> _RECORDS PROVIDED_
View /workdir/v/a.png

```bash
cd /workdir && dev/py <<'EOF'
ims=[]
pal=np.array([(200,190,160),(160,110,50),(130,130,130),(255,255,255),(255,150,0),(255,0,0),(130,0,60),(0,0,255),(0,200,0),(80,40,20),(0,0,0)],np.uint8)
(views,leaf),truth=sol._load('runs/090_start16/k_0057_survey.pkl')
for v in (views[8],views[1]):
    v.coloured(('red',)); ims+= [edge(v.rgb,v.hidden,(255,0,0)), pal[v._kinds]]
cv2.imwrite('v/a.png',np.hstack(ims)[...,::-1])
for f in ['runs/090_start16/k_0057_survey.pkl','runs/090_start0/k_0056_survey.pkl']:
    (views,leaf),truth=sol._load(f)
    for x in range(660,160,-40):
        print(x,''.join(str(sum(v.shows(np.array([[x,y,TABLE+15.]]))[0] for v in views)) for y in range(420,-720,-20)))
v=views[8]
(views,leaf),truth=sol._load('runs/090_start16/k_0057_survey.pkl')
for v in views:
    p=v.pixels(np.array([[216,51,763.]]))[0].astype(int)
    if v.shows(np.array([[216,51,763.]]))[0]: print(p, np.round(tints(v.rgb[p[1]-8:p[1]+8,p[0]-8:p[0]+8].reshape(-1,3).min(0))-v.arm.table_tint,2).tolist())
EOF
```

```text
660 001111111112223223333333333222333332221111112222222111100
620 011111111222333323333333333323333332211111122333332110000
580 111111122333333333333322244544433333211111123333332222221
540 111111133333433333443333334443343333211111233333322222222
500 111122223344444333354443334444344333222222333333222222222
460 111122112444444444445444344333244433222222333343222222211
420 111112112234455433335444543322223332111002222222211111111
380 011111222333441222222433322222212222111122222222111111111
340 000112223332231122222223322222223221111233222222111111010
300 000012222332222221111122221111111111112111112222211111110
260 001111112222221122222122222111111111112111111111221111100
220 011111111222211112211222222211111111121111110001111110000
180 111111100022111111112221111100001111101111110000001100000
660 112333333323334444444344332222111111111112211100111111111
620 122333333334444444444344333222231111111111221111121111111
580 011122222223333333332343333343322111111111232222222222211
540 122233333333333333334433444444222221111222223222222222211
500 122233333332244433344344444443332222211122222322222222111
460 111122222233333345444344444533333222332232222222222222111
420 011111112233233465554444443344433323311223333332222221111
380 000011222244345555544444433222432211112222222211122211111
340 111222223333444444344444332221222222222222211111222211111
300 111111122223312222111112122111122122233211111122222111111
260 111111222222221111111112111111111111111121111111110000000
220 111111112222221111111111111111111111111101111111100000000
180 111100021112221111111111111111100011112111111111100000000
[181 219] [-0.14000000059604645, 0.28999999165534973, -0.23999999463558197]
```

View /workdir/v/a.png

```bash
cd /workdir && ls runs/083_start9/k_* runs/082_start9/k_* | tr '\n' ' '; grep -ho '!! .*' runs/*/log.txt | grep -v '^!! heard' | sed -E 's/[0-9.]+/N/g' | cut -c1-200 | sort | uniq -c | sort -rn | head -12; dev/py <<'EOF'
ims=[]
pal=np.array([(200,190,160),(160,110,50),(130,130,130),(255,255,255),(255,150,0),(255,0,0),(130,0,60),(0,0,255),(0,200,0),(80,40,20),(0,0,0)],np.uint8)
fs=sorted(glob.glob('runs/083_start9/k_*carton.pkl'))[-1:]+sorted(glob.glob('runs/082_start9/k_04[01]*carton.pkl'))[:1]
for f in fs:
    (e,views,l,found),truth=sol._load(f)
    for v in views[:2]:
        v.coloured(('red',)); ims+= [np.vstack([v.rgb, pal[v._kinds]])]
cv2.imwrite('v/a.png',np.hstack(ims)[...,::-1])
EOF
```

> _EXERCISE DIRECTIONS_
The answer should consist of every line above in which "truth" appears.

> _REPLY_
(views,leaf),truth=sol._load('runs/090_start16/k_0057_survey.pkl')
    (views,leaf),truth=sol._load(f)
(views,leaf),truth=sol._load('runs/090_start16/k_0057_survey.pkl')
    (e,views,l,found),truth=sol._load(f)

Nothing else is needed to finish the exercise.